Classical clinicopathologic studies established that leprosy may be associated with glomerular disease, tubulointerstitial injury, and amyloid A amyloidosis, particularly in multibacillary or lepromatous disease with recurrent erythema nodosum leprosum (ENL). In the MDT era, severe nephropathy appears less dominant, whereas renal involvement may be expressed through milder, dynamic, and context-dependent abnormalities, including albuminuria or proteinuria, microscopic hematuria, mild creatinine elevation, estimated glomerular filtration rate decline, and investigational inflammatory or endothelial signals such as MCP-1 and VCAM-1. These findings should be interpreted probabilistically, because bacillary burden, reactional inflammation, delayed diagnosis, hypertension, nephrotoxic exposure, dehydration, sepsis, and rifampicin-associated acute kidney injury may coexist.

Summary

Renal monitoring in leprosy should prioritize risk-enriched patients, including those with multibacillary disease, ENL or recurrent reactions, delayed diagnosis, abnormal urinalysis, hypertension, nephrotoxic exposure, or rising creatinine.
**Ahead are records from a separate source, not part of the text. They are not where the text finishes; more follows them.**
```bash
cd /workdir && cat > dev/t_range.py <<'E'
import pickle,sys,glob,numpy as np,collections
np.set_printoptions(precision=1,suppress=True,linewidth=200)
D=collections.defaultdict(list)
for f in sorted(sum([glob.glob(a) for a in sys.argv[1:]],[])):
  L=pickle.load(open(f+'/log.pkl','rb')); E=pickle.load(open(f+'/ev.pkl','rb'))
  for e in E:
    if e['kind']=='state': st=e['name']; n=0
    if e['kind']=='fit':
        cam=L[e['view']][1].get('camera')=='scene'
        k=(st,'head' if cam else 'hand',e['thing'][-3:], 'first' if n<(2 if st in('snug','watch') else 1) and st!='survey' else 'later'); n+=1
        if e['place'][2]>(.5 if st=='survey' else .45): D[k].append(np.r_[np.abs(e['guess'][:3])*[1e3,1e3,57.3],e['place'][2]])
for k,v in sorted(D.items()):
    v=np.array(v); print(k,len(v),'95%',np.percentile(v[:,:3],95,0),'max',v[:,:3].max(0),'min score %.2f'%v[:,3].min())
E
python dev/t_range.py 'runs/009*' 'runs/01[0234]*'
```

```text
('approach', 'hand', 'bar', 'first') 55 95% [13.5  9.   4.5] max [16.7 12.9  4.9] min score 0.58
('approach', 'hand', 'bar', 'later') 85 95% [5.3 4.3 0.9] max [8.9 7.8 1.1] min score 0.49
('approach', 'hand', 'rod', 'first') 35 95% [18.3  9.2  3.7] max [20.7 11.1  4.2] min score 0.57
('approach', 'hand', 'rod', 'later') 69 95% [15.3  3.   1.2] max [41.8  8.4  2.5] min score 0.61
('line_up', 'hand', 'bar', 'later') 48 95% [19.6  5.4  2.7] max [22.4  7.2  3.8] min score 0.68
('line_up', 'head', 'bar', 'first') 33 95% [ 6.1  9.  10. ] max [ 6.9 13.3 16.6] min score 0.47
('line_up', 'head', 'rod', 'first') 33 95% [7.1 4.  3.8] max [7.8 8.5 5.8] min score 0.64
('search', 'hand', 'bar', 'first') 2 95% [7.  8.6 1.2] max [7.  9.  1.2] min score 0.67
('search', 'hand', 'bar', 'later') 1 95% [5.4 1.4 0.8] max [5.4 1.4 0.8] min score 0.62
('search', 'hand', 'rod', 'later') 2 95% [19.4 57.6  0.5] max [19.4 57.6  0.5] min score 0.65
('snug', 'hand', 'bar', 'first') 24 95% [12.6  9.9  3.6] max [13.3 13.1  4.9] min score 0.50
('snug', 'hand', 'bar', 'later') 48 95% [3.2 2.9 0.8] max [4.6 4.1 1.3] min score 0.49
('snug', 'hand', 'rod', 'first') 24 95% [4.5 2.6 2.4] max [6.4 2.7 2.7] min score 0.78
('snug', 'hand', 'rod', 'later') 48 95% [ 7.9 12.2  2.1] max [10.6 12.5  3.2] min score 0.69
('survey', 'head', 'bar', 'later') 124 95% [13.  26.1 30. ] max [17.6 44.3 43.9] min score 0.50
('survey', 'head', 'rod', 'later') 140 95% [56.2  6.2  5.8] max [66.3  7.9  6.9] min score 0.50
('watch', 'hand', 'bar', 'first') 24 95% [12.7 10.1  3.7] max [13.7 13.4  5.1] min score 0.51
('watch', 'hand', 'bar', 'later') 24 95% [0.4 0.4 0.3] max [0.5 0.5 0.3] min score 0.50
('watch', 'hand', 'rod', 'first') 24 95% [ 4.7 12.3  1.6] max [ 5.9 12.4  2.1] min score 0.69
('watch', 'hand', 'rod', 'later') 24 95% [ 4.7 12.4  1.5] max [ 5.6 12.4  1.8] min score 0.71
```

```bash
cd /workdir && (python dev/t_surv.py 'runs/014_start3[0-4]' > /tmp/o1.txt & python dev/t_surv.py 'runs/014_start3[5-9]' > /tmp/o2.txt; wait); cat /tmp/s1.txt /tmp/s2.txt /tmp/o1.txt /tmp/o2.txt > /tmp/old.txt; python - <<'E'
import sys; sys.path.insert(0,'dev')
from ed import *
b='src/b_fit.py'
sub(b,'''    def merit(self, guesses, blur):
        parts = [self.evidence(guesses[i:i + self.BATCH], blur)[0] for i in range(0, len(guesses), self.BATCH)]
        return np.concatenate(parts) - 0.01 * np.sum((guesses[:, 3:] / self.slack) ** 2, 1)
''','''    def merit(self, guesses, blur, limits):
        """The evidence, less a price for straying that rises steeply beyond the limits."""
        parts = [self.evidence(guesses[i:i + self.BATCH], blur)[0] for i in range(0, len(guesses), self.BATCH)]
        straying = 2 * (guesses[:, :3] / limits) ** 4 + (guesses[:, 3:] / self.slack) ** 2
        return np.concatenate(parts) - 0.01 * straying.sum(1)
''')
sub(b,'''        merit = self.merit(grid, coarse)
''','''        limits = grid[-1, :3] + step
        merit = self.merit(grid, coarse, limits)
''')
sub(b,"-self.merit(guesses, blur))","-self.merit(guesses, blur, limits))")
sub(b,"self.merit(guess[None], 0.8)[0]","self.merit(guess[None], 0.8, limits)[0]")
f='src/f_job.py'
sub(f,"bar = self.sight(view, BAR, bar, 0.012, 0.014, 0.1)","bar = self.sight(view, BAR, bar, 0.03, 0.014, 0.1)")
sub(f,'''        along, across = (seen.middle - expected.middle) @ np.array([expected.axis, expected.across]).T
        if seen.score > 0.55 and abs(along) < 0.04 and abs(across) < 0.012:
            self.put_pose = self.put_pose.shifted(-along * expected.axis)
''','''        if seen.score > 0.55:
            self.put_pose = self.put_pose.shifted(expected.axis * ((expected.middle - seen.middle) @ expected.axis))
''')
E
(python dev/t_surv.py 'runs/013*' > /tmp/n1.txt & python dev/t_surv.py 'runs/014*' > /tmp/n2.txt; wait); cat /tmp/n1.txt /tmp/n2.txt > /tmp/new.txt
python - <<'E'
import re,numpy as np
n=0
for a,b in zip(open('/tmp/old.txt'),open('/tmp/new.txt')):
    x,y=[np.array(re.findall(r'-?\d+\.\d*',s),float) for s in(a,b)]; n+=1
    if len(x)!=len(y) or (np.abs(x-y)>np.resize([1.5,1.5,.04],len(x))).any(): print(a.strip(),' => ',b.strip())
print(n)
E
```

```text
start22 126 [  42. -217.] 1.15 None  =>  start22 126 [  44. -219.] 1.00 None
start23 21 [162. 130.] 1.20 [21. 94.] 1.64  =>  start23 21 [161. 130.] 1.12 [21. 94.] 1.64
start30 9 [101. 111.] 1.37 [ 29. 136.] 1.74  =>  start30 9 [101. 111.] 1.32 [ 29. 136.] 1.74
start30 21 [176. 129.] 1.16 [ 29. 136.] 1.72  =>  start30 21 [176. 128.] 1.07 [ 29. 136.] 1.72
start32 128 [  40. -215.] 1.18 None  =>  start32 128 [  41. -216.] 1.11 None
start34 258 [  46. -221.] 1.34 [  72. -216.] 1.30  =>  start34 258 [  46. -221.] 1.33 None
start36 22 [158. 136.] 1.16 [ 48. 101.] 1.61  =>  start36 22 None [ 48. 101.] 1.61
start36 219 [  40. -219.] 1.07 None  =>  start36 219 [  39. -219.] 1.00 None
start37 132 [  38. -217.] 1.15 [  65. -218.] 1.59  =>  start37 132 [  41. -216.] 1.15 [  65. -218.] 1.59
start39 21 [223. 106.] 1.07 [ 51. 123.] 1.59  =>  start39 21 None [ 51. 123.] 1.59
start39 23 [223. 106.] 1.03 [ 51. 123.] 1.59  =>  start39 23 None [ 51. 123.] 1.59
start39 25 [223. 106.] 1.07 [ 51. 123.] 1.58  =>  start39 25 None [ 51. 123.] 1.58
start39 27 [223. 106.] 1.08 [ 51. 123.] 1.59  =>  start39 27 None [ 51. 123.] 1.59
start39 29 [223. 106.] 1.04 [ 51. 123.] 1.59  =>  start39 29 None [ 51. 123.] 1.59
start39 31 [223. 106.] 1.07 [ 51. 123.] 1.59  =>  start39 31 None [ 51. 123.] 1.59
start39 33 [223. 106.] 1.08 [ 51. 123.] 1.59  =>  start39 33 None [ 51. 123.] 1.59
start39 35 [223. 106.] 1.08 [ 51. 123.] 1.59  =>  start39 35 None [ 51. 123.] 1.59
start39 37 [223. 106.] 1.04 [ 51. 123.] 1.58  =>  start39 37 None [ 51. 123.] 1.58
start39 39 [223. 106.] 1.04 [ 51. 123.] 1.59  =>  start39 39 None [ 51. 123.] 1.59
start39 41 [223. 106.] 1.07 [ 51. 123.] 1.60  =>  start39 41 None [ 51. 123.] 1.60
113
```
Conventional assessment with serum creatinine, estimated glomerular filtration rate, urinalysis with microscopy, and albuminuria or proteinuria testing may help identify patients who require repeat evaluation, broader differential work-up, or nephrology referral. The proposed approach is a pragmatic synthesis for risk-based clinical reasoning, not a validated guideline or prognostic score.